However, this also conceals a worrying concern — the concentration of power under algorithmic control. As more industry exchanges move to platforms like Kaito, the platform algorithm itself has gained enormous influence. Like the concern that Google's search algorithm determines which websites can be seen, Kaito's algorithm is actually deciding which voices are amplified. Although InfoFi claims to be fair, the analysis above also mentions that it tends to favor users with existing reputations. This may lead to innovative ideas or counter-opinions that do not gain the approval of mainstream KOLs being difficult to spread; over time, could this form another "information cocoon"?

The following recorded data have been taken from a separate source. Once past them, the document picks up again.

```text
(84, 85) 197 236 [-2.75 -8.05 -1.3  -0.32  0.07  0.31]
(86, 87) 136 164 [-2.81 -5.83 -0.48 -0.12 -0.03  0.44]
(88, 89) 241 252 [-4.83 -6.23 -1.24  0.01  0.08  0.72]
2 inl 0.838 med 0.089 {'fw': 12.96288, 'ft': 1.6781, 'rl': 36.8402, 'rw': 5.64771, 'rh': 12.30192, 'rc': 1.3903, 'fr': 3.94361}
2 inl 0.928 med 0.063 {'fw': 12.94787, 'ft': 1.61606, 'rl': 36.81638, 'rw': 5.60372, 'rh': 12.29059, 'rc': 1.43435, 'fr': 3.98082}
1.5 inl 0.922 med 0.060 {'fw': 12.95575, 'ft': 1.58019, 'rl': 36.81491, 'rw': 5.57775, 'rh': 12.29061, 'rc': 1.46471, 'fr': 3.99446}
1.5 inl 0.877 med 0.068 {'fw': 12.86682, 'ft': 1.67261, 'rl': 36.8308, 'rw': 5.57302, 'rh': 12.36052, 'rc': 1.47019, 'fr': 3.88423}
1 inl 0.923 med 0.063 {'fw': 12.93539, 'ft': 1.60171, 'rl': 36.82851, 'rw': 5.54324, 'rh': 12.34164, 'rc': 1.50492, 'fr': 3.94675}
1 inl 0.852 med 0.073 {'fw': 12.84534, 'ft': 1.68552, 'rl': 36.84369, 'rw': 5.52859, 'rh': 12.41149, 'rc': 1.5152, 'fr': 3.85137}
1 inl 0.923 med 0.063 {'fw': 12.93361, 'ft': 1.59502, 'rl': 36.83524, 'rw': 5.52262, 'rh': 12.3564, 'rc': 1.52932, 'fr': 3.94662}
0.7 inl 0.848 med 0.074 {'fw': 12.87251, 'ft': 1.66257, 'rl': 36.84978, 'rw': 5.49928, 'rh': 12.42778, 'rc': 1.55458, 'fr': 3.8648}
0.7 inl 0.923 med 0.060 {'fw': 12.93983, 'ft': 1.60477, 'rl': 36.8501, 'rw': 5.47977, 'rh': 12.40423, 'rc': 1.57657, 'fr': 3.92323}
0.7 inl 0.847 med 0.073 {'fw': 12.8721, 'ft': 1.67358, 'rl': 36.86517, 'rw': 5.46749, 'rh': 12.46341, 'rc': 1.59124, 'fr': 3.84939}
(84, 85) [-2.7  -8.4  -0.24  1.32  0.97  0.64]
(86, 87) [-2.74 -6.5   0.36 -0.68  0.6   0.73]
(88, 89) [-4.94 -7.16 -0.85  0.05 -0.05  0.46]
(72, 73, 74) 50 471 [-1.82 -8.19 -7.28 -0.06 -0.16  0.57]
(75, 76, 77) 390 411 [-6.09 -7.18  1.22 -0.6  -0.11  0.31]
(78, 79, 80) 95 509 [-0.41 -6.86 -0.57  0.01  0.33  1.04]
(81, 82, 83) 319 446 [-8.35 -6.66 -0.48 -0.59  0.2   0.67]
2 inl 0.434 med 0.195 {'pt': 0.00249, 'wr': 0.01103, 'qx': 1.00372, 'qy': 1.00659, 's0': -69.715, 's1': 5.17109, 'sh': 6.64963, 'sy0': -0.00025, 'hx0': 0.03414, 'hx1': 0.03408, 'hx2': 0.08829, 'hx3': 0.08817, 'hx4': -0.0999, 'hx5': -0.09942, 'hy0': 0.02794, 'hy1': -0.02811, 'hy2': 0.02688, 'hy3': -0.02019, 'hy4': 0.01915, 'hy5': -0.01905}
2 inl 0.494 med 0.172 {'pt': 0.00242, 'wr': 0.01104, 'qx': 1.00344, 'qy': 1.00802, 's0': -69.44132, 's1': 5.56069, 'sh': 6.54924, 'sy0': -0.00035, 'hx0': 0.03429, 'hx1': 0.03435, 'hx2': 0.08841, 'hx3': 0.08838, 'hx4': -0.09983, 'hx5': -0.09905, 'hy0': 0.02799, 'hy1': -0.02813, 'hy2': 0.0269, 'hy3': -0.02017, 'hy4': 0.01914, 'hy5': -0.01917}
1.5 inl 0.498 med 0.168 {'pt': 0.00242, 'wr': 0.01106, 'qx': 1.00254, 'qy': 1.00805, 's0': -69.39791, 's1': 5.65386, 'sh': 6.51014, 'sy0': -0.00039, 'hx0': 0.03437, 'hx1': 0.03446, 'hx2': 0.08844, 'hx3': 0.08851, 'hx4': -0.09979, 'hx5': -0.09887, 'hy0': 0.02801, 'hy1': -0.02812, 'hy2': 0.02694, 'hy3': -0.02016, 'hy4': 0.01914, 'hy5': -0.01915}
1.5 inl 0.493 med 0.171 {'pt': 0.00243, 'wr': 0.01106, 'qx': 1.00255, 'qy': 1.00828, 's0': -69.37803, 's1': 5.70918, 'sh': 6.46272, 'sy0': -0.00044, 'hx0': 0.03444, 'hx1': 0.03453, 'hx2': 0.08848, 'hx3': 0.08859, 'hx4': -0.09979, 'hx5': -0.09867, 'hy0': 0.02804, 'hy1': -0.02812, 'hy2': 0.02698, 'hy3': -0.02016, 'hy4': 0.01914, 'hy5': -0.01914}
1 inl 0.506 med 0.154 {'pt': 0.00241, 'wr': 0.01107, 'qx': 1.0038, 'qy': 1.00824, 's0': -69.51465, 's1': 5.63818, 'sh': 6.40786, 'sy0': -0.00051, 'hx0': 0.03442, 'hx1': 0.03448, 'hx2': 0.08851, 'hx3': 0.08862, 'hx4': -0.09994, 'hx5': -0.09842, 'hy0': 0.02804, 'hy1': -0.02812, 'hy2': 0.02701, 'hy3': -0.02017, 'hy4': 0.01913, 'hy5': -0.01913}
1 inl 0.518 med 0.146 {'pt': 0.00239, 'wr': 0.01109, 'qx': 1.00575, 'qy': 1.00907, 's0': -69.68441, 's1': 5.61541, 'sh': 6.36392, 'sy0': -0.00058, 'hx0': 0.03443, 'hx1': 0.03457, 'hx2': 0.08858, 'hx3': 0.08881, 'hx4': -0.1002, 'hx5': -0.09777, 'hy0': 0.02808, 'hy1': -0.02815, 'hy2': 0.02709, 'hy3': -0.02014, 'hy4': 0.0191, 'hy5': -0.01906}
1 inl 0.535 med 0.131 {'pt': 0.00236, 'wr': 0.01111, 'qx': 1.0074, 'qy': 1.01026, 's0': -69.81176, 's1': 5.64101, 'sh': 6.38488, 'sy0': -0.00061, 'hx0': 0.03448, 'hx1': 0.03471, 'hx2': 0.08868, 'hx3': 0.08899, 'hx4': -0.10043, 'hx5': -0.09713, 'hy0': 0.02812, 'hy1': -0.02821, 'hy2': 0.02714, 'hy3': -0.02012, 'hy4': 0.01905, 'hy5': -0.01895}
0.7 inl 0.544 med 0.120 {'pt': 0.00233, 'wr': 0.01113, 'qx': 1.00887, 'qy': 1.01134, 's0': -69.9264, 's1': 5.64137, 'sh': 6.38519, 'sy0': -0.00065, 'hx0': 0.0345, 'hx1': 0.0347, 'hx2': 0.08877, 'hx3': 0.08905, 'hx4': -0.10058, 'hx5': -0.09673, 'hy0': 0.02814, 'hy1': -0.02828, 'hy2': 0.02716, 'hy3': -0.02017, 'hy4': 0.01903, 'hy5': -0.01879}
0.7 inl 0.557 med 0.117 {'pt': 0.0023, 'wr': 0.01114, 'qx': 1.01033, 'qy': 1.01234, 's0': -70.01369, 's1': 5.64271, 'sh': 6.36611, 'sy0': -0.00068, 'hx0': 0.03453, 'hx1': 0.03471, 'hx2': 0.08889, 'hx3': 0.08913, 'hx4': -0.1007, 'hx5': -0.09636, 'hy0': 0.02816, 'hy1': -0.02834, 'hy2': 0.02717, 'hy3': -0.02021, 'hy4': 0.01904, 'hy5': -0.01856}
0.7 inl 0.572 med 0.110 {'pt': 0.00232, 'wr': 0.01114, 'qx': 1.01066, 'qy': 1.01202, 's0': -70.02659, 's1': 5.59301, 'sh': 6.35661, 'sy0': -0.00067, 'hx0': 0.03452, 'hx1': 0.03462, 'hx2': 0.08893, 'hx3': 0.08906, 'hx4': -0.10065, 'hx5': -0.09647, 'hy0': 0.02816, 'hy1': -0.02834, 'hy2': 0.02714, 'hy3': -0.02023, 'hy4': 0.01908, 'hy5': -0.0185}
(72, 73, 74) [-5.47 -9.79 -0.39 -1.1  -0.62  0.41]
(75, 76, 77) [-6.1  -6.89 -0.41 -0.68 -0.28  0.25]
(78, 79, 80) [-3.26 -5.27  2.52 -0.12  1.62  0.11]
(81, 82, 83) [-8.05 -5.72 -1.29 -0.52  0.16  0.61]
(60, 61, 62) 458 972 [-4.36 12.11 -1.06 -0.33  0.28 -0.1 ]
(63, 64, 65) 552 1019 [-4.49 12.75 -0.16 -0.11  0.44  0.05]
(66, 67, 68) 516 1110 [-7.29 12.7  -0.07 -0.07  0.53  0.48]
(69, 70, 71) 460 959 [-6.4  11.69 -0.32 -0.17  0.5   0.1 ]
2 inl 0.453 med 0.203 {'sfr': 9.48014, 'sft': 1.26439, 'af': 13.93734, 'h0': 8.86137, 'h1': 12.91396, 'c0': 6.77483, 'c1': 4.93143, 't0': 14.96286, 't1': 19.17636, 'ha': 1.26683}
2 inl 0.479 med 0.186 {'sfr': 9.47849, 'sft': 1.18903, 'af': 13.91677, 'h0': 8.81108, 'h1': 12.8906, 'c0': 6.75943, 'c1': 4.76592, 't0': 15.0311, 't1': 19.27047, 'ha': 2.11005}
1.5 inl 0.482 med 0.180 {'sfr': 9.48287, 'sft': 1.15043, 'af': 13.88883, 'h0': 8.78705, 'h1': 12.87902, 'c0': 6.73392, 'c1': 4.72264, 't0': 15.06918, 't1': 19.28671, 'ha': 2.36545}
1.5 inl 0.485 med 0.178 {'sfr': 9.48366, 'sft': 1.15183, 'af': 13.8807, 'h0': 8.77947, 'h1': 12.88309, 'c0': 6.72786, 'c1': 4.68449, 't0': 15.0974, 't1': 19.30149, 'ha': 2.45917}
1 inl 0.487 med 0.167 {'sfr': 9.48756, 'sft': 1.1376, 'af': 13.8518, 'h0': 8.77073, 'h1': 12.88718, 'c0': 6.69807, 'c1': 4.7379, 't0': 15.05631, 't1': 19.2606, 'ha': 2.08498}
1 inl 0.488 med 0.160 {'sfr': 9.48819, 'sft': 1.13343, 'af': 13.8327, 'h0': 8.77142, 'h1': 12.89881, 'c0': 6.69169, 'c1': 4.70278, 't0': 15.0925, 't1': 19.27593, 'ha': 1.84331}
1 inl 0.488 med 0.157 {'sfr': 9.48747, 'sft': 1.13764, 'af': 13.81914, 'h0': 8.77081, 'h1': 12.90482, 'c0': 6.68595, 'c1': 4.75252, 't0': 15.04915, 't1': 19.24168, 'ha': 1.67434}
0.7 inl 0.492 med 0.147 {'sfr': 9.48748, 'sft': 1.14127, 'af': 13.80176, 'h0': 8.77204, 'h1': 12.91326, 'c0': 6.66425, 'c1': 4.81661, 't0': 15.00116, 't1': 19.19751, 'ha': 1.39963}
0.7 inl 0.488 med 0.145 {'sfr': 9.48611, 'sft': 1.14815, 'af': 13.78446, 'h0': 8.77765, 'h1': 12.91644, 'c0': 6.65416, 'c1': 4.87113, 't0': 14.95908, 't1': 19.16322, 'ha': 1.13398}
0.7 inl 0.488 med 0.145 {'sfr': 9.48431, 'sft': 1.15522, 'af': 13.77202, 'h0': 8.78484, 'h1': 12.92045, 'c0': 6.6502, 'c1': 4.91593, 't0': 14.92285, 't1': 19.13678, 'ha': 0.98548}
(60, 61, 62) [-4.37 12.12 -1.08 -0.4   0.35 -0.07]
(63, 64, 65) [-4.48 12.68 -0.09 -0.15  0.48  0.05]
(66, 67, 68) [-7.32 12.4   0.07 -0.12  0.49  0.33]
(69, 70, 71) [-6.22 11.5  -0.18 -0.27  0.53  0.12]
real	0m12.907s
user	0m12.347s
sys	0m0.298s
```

The possibility of Kaito making algorithmic adjustments for commercial interests should also be noted — for example, the algorithm may favor promoting cooperative project information (according to observations, the system seems to clearly encourage users to discuss projects that have integrated with Kaito). As a crypto community that values decentralization, we should be vigilant against algorithmic monopolies and urge Kaito to maintain transparency and fairness in rule-making. Kaito has already publicly released some FAQs and basic principles, but the specific scoring details remain a black box. In the future, perhaps more DAO-like governance is needed, allowing the community to participate in supervising the evolution of the algorithm, ensuring that the InfoFi model truly fairly incentivizes high-quality information.
As a platform focusing on crypto news, Kaito first needs to continuously acquire data from Twitter (X). Through the official API interface, Kaito automatically captures metadata of each tweet, such as text, release time, likes, and retweets, associates it with author information and interaction user lists, laying the foundation for subsequent algorithmic judgments.
For example, a tweet discussing Bitcoin would have its content, release time, interaction heat, and the influencer status of the poster recorded by Kaito; if an industry big V participates in the interaction, the algorithm would determine that the information has higher value. The premise of achieving this is efficient scheduling and utilization of the Twitter API.
Since Elon Musk took over, Twitter has significantly increased API usage fees: the starting price for enterprise-level interfaces is as high as $42,000 per month (only capable of querying about 50 million tweets). To track the dynamics of the entire crypto circle, the required query volume far exceeds this level, posing a huge cost pressure for startups. Although Kaito's official has not detailed specific responses, it can be imagined that the team must carefully manage each API call. It is likely that they have adopted the following strategies to control data acquisition costs:
· Focus on key areas: Prioritize capturing data from core accounts and topics in specific crypto fields, rather than indiscriminately crawling the entire platform, to save on query quotas.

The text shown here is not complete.